Sur les décisions portant obligation de quitter le territoire français :
3. En premier lieu, pour faire obligation à M. A et à Mme B de quitter le territoire français, le préfet du Territoire de Belfort, après avoir visé les stipulations et dispositions de la convention européenne de sauvegarde des droits de l'homme et des libertés fondamentales et du code de l'entrée et du séjour des étrangers et du droit d'asile pertinentes, notamment l'article L. 611-1 2° et 3°, a rappelé les principaux éléments de leurs situations administratives et personnelles, notamment qu'ils ont déclaré être entrés sur le territoire français de manière irrégulière, qu'en dépit de deux décisions d'éloignement, ils se sont maintenus sur le territoire français, qu'ils séjournent en France avec leurs deux filles et qu'ils ne font valoir aucun élément faisant obstacle à ce que la cellule familiale se reconstitue dans leur pays d'origine. Les décisions contestées comportent ainsi l'énoncé des circonstances qui les fondent et sont, par suite, suffisamment motivées. Cette motivation révèle par ailleurs que le préfet a, contrairement aux affirmations des requérants, procédé à un examen particulier de leurs situations individuelles.

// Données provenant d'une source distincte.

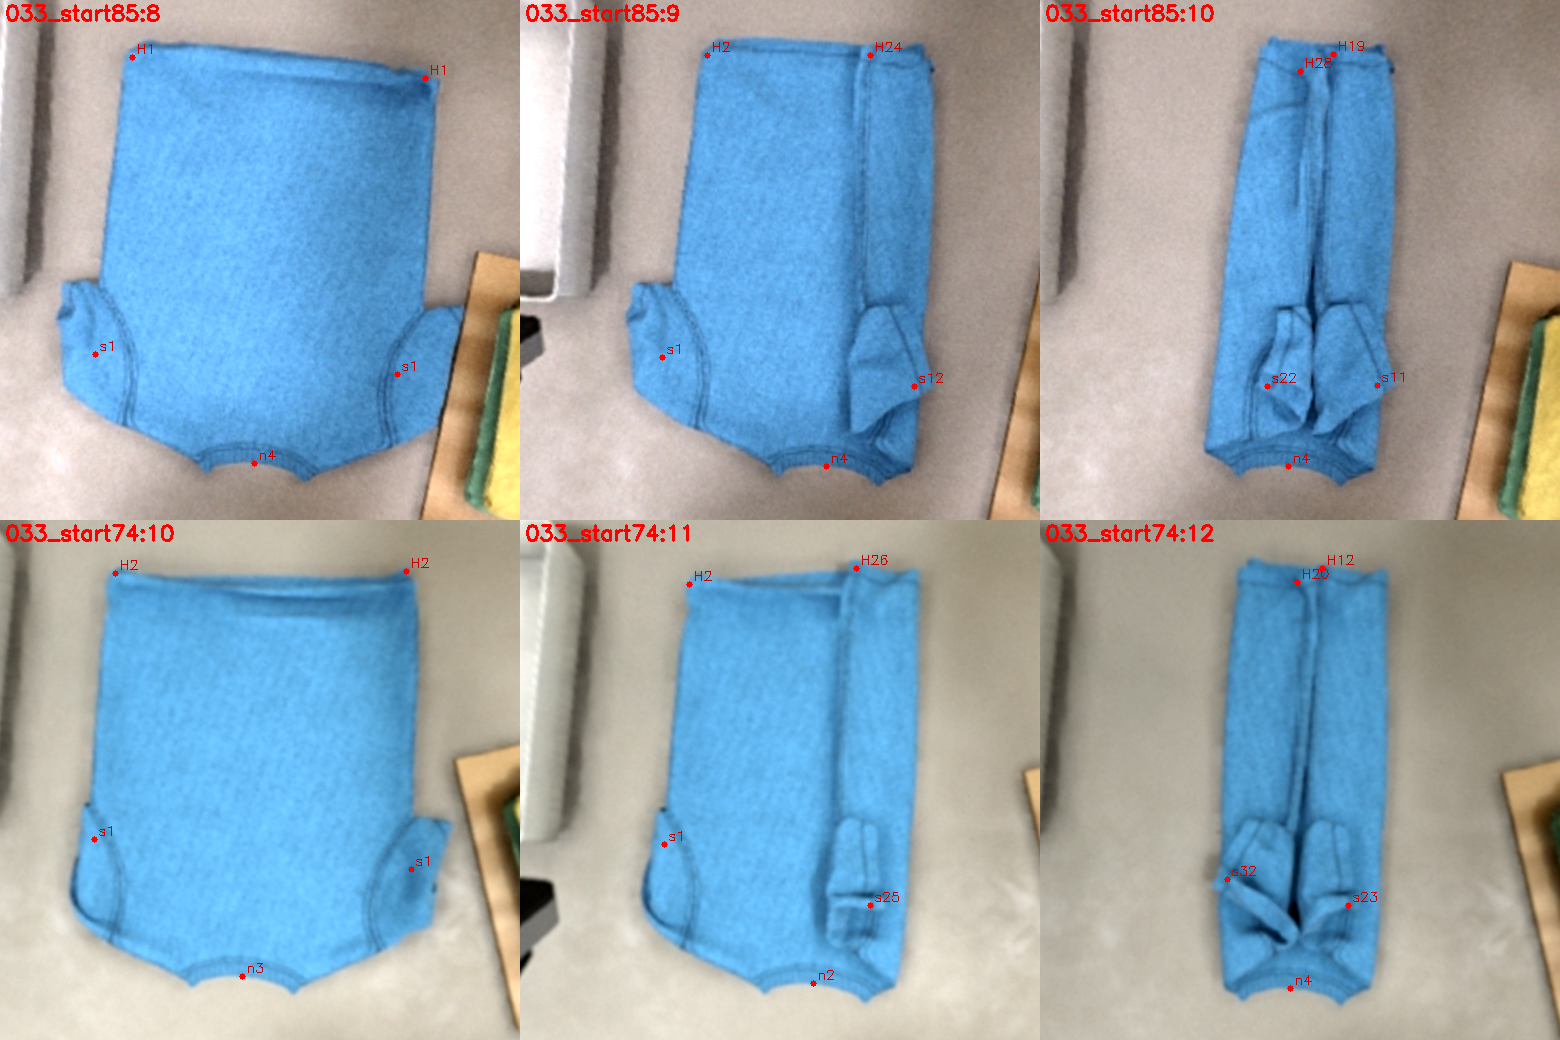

4. En second lieu, les requérants reprennent en appel, sans critiquer utilement les motifs de rejet qui leur ont été opposés par la première juge, le moyen tiré de la méconnaissance de l'article 8 de la convention européenne de sauvegarde des droits de l'homme et des libertés fondamentales. Les bulletins de salaire d'octobre 2022 et les promesses d'embauche délivrées aux requérants, qui ont été produits en appel, sont postérieurs à la date des décisions attaquées et sont ainsi sans incidence sur leur légalité. Par suite, il y a lieu d'écarter ce moyen par adoption des motifs retenus, à juste titre, par la première juge.
Sur les décisions fixant le pays d'éloignement :
5. En premier lieu, il résulte ce qui précède que le moyen tiré par voie de l'exception de l'illégalité des décisions portant obligation de quitter le territoire français soulevé à l'encontre des conclusions dirigées contre les décisions fixant le pays d'éloignement doit être écarté.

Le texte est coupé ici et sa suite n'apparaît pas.